- Directed by: Xavier Durringer
- Written by: Xavier Durringer
- Starring: Éric Savin Dao Paratee Bruno Lopez
- Edited by: Laurence Briaud
- Music by: Christophe Gerber
- Production companies: 7e Apache Films Arte France
- Release date: October 5, 2007 (France);
- Running time: 98 minutes
- Country: France
- Languages: French Thai

= Lady Bar =

2007 French television film

Lady Bar is a 2007 French comedy-drama television film directed and written by Xavier Durringer. It was premiered on Arte France on October 5, 2007.

==Plot==
Jean-Claude, a lonely French man in his forties who just god divorced, decides to leave his routine behind and travel to Thailand on vacation with his friend Patrick.
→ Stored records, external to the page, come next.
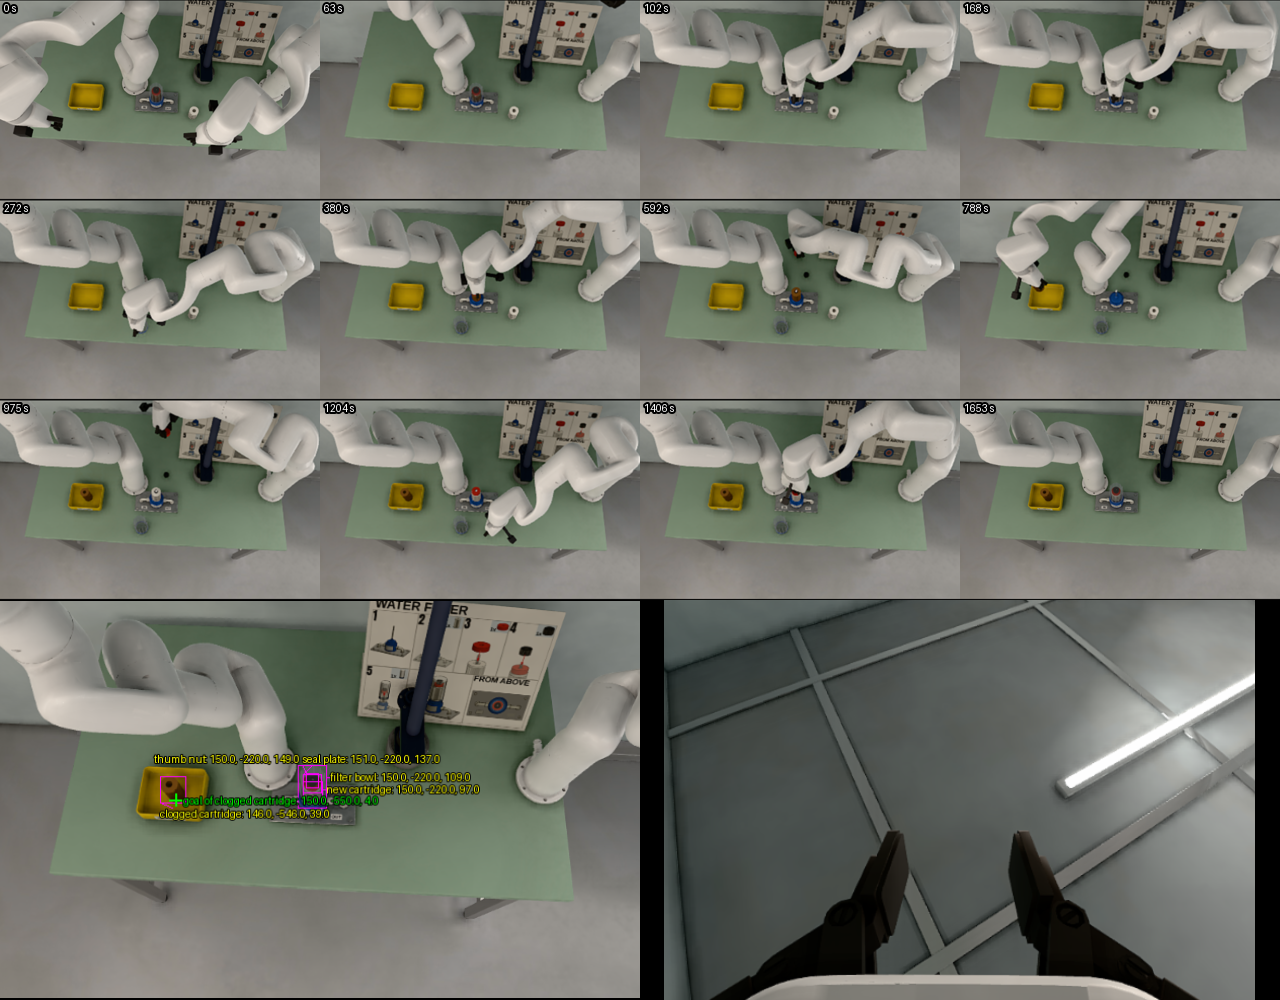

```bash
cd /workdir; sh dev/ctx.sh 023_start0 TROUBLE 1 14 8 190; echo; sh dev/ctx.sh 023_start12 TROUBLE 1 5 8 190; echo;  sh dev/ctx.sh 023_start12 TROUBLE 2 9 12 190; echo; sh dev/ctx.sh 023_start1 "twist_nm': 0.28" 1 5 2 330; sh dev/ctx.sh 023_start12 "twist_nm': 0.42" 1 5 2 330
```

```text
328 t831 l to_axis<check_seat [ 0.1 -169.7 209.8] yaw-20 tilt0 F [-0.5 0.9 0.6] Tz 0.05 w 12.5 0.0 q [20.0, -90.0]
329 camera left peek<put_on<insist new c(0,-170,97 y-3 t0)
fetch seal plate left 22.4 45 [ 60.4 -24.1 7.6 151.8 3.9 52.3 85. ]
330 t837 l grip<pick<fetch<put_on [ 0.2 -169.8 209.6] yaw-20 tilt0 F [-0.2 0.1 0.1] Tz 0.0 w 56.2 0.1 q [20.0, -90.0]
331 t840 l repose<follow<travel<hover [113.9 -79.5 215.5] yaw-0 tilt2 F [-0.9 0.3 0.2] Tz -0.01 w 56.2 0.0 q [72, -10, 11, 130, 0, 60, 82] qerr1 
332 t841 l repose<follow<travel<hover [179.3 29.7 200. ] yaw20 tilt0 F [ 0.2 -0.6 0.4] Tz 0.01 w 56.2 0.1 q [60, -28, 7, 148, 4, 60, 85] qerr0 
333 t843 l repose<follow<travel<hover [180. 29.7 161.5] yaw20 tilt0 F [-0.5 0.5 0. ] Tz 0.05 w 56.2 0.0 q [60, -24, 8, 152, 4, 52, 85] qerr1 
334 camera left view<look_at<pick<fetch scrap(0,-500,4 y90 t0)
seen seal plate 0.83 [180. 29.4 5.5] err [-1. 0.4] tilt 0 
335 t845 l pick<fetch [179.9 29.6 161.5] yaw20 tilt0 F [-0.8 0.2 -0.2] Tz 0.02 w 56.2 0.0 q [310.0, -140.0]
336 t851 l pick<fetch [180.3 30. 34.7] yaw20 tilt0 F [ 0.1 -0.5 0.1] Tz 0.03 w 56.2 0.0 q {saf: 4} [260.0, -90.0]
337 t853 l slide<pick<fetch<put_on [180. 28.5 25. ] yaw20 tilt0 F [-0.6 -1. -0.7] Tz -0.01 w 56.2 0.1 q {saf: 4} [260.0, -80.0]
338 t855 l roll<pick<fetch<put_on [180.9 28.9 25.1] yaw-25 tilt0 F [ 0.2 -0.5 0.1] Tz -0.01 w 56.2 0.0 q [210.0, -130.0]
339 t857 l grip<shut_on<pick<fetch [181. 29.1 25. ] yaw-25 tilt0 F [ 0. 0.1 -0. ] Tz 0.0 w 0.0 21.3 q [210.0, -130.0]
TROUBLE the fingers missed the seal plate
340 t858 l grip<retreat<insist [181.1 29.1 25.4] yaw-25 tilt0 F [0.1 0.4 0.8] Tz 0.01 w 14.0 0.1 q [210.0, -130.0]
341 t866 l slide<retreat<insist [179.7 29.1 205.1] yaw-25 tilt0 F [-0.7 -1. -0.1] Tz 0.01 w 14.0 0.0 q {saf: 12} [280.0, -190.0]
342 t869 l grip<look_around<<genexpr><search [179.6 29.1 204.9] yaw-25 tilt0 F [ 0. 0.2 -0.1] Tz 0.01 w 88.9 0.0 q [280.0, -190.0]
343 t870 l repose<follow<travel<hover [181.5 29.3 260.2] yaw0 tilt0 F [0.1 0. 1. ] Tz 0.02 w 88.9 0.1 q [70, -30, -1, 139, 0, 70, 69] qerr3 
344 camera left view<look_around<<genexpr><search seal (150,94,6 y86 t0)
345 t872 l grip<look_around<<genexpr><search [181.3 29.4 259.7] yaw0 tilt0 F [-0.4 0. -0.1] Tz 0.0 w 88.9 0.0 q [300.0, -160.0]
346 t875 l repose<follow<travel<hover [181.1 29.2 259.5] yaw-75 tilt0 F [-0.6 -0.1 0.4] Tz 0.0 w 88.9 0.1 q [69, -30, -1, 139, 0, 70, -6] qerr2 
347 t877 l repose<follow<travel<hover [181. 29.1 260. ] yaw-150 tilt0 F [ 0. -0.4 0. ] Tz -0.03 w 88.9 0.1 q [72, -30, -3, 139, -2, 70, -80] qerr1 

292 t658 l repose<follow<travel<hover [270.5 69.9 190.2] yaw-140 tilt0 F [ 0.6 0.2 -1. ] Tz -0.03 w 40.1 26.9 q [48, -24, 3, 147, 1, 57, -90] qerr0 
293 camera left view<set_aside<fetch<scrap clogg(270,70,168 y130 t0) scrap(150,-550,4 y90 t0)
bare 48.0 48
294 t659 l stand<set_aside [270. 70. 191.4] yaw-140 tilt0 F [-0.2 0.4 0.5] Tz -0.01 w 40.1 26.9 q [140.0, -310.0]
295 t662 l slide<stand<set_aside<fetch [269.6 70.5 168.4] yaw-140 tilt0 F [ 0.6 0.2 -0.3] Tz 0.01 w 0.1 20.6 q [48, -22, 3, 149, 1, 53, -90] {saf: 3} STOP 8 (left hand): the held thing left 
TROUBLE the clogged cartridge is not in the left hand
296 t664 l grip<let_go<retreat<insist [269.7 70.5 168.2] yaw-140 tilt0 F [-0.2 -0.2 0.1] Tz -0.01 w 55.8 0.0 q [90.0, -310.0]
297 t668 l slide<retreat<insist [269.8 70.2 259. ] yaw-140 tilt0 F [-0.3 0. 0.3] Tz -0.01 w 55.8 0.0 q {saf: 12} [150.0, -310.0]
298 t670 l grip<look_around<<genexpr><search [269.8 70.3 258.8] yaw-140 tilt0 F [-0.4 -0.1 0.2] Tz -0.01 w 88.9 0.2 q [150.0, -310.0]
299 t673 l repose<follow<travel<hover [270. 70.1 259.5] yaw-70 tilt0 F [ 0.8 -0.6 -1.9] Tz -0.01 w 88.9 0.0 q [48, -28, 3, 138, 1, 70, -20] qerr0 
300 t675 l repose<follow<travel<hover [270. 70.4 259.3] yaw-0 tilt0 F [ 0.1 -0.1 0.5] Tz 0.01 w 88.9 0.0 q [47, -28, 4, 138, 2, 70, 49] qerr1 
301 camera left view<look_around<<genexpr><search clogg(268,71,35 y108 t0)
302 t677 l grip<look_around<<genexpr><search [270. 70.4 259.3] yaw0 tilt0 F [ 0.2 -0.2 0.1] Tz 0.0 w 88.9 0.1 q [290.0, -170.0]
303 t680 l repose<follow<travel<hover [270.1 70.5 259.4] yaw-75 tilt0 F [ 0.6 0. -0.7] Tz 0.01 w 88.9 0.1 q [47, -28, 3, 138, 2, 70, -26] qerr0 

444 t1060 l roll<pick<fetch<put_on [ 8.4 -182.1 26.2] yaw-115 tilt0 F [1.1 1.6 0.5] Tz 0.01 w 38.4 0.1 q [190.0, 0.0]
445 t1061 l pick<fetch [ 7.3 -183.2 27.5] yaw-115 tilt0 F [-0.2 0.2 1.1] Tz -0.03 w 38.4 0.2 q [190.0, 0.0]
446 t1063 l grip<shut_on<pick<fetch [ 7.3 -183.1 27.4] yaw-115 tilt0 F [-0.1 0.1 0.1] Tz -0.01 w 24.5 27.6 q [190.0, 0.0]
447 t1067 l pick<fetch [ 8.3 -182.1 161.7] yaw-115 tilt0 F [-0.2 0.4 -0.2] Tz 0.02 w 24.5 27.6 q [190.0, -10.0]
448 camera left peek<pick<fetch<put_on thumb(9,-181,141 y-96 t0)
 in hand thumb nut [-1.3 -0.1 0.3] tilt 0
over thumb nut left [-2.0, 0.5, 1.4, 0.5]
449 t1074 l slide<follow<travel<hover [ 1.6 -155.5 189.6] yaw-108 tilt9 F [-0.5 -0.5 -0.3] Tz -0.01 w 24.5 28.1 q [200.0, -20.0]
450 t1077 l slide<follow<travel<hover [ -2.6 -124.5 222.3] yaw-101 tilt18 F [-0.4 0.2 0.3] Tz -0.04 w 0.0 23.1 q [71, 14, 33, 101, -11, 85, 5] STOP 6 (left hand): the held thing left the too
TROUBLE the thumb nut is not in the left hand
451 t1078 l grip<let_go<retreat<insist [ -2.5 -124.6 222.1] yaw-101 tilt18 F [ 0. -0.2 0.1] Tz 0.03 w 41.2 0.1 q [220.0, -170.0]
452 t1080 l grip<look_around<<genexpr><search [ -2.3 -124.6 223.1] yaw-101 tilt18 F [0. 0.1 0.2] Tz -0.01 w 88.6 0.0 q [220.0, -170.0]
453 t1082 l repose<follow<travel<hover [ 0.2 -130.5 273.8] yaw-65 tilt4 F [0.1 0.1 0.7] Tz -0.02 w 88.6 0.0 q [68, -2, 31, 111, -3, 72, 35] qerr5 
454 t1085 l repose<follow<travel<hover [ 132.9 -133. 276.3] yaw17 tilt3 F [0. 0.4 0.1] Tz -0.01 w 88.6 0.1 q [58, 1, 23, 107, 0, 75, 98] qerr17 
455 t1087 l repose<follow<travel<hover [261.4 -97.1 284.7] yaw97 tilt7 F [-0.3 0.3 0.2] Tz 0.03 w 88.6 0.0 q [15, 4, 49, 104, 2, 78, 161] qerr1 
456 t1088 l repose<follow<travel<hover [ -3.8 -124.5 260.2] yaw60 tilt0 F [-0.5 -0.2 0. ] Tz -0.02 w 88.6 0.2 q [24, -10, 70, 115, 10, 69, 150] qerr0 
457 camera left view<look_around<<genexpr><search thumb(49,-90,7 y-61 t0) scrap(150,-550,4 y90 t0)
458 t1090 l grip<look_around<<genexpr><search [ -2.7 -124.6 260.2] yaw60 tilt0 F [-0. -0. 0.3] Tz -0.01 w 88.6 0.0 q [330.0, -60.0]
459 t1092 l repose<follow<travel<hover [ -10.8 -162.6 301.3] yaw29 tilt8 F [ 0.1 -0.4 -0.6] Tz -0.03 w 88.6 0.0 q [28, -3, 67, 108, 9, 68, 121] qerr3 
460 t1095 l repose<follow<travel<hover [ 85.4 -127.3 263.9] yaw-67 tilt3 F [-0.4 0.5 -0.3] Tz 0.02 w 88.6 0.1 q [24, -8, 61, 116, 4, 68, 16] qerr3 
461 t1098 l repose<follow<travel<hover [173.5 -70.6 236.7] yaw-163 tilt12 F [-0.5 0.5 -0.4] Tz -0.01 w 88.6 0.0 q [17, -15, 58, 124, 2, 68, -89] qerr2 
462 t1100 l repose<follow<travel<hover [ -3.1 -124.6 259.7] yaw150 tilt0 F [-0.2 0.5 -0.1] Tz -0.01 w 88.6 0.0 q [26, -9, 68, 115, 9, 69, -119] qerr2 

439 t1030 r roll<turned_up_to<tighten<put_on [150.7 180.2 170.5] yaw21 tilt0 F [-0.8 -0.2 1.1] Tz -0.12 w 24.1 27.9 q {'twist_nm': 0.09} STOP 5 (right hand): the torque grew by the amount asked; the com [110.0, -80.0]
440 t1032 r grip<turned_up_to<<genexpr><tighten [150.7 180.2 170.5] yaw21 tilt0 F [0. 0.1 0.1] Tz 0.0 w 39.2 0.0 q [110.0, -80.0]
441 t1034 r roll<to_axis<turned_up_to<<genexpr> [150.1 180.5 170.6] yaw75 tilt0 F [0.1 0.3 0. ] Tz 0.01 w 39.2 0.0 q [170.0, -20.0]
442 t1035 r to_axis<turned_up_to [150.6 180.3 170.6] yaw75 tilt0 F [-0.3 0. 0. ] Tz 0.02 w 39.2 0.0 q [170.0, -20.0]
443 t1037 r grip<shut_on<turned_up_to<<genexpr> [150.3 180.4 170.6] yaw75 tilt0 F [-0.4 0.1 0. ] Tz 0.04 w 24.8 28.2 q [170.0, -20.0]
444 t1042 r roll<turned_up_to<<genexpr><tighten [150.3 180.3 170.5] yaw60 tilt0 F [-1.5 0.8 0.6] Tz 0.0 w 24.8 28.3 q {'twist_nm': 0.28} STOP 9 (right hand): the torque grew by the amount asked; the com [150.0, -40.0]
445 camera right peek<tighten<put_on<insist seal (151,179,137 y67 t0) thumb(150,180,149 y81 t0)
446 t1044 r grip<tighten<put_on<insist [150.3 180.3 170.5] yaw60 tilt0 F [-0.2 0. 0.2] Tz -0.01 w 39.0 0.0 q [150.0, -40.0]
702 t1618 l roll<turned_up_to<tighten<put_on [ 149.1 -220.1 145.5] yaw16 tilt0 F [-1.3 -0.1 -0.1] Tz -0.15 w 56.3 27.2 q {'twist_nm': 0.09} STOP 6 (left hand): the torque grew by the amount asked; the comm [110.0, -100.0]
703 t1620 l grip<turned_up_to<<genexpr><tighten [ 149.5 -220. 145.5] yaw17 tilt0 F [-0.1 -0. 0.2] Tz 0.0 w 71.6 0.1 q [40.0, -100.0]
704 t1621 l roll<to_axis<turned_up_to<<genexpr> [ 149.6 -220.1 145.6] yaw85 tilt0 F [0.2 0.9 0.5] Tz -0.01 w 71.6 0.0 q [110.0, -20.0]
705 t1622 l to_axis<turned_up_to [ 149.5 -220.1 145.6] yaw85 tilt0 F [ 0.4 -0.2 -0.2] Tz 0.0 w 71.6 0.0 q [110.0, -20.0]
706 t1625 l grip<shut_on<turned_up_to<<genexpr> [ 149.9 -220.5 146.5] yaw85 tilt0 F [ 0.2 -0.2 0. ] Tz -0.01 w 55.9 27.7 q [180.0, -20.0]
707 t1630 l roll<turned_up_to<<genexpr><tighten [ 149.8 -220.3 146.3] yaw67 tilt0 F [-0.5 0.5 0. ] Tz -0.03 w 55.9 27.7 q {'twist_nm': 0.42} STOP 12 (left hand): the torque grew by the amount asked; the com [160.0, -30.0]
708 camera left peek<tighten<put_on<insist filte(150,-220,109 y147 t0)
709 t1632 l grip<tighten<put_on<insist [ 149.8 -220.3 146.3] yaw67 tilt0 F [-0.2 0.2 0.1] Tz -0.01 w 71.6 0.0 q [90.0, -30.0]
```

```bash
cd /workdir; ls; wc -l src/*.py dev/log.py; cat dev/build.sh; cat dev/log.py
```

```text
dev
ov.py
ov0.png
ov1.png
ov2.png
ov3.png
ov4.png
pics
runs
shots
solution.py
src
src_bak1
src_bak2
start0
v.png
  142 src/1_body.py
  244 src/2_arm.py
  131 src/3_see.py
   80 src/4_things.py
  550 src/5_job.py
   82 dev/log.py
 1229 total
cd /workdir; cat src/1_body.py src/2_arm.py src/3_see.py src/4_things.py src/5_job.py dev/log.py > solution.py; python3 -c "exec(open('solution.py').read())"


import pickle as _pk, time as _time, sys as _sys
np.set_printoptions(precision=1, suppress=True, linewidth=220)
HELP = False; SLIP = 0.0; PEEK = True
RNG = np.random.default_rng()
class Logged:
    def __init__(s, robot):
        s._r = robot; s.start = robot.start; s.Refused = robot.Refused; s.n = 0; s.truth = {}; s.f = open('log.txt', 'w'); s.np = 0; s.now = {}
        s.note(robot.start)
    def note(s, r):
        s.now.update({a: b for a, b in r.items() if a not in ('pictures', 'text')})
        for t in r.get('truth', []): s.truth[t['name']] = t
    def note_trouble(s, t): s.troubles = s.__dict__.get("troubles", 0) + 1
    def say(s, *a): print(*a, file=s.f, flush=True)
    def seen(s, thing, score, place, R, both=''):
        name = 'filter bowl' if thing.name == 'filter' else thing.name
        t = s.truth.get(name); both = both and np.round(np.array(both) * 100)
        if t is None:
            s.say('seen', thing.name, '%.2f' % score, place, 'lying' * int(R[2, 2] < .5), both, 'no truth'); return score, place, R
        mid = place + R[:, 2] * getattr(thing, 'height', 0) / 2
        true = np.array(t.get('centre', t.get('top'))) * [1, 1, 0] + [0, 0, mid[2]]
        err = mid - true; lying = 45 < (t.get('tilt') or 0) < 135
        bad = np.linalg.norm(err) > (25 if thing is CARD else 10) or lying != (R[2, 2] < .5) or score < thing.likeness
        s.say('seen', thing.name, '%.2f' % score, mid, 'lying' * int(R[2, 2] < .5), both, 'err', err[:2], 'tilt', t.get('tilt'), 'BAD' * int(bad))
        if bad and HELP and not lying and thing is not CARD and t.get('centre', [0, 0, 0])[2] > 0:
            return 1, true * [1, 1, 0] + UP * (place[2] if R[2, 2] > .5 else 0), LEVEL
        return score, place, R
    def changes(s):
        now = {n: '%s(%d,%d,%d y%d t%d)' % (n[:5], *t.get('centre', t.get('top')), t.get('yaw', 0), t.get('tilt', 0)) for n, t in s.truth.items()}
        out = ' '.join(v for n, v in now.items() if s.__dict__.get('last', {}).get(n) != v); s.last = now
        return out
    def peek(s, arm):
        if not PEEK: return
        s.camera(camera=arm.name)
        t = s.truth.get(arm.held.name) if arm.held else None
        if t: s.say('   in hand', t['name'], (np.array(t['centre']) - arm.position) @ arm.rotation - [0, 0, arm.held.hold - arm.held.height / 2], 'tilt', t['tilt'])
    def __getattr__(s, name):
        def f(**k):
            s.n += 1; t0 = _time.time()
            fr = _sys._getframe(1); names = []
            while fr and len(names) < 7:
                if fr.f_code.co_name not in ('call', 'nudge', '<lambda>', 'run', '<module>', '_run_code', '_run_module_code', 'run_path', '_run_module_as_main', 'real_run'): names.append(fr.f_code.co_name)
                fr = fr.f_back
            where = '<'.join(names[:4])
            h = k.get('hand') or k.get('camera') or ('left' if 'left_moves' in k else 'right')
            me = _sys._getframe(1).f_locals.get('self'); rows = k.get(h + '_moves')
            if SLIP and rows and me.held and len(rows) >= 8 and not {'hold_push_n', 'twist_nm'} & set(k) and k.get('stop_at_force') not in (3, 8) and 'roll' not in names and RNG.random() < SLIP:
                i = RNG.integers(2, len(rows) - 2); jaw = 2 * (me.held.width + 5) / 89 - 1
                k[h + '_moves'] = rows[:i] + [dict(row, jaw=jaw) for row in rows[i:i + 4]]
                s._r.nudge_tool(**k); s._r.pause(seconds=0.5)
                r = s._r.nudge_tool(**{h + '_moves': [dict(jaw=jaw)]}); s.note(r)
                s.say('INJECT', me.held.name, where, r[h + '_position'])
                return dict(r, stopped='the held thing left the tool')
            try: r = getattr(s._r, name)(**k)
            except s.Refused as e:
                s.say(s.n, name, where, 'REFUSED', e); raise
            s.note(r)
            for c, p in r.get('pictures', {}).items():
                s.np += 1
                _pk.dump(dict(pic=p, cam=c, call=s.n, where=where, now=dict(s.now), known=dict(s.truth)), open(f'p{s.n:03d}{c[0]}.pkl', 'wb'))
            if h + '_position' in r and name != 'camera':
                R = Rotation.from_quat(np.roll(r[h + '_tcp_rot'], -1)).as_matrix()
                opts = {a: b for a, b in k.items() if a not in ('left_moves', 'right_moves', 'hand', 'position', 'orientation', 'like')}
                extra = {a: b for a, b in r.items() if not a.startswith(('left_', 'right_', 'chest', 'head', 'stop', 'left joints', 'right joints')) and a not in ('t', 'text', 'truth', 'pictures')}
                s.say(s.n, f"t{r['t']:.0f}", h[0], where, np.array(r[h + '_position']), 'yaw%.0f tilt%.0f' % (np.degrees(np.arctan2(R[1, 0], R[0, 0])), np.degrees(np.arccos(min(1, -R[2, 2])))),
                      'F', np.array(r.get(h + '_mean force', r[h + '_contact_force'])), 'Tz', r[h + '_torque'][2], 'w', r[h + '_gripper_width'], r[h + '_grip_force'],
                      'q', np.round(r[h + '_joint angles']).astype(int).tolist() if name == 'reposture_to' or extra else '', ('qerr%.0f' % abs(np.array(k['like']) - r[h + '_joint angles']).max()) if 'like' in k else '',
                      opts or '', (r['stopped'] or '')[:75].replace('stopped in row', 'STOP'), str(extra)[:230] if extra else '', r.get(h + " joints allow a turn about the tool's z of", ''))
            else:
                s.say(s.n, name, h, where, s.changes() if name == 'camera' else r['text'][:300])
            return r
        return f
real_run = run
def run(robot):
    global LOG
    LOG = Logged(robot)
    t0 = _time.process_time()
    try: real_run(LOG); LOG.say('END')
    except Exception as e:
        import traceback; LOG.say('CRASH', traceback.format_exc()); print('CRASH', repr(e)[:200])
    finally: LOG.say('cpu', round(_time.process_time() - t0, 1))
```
Impressed by the nightlife of Bangkok and Pattaya, Jean-Claude navigates a world entirely foreign to him, far removed from his life back in France.

During the trip, Jean-Claude met Pat, a young Thai woman working as a "lady bar" attendant to financially support her family back in the rural Isan. The film ends as the relationship of Jean-Claude and Pat became deepr and deeper.

== Cast ==
- Éric Savin as Jean-Claude
- Dao Paratee as Pat
- Bruno Lopez as Polo
- Bongkoj Khongmalai as Aom
- Jean-Pierre Léonardini as Patrick
- Margot Abascal as the French woman

==Reception==
The film received very good reviews and was released on DVD. A sequel, Lady Bar 2, was released in 2009.